Ports to Arms: The next pandemic will find Africa better prepared – WHO

WHO Regional Director for Africa, Dr Matshidiso Moeti
WHO Regional Director for Africa, Dr Matshidiso Moeti

The World Health Organization (WHO), has said although the solitary experience of COVID-19 is painfully expensive, the next pandemic will find African better prepared.

Dr. Matshidiso Moeti, Africa Regional Director, World Health Organization (WHO AFRO), raised this hope at a three-day, high-level summit on “Ports to Arms” Africa responds to the COVID-19, equity, delivery, and manufacturing, on Wednesday in Abuja.

She said “With available data in the region’s planning, and partnerships that have been established with the components of being more self-sufficient in producing some of the key tools, Africa will be better prepared for the next pandemic.

The News Agency of Nigeria (NAN), reports that the summit is a follow up on the October 2021 World Health Summit in Berlin, which called on world leaders to address global pandemic preparedness, the high-level dialogues at the 2021 Wilton Park events and building on the G20 Rome declaration and the Global COVID 19 Summit: Ending the Pandemic and Building Back Better.
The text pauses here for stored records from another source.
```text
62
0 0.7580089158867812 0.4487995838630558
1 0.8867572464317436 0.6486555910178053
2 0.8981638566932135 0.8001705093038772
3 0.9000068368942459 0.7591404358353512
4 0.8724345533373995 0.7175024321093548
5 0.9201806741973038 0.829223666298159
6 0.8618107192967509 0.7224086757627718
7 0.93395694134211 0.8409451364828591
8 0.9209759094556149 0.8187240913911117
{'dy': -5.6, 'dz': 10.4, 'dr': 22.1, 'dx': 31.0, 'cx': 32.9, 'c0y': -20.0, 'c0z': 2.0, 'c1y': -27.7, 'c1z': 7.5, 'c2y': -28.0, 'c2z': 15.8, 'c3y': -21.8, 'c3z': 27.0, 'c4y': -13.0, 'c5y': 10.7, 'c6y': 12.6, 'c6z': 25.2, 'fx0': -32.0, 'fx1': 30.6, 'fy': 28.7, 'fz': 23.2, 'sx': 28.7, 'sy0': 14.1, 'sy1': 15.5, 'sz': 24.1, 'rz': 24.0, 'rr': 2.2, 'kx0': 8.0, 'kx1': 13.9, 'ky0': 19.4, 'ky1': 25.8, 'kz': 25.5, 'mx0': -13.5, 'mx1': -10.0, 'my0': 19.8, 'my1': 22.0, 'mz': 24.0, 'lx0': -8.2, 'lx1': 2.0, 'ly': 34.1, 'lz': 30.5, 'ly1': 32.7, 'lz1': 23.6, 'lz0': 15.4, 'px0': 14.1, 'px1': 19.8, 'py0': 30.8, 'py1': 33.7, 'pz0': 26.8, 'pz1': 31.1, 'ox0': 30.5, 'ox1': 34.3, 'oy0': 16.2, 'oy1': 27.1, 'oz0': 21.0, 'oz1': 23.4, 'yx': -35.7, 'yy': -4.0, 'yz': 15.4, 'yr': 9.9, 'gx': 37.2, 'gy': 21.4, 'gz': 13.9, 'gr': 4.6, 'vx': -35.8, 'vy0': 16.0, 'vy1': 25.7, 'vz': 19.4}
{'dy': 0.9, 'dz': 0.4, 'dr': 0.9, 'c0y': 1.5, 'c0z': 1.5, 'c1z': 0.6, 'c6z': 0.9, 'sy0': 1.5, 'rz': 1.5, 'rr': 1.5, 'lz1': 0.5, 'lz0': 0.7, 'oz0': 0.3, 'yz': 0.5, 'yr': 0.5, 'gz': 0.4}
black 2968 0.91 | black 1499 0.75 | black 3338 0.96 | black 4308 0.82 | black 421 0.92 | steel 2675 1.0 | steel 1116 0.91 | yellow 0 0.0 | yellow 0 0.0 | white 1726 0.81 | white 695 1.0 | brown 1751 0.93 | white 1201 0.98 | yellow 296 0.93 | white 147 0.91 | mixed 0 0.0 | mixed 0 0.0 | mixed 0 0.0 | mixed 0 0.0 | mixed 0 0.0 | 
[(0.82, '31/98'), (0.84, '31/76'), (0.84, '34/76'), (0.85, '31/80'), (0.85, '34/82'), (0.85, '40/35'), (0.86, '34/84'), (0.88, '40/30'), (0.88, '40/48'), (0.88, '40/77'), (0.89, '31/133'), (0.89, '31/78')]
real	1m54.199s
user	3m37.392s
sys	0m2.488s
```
The summit further seeks to: “Engender a platform for African and global experts to share effective approaches to addressing equitable access to COVID-19 tools;

“Enable stakeholders to redefine the state of ‘global solidarity’ to advance collective pandemic response;
Develop practical steps to actualise commitments – going beyond rhetoric, and urgently address access to COVID-19 tools, with a focus on equitable vaccine access and manufacturing for the African Continent;

“Design strategies to close the delivery gap of essential health services such as routine immunisation and interventions that build on Africa’s medium- and long-term recovery and resilience strategies.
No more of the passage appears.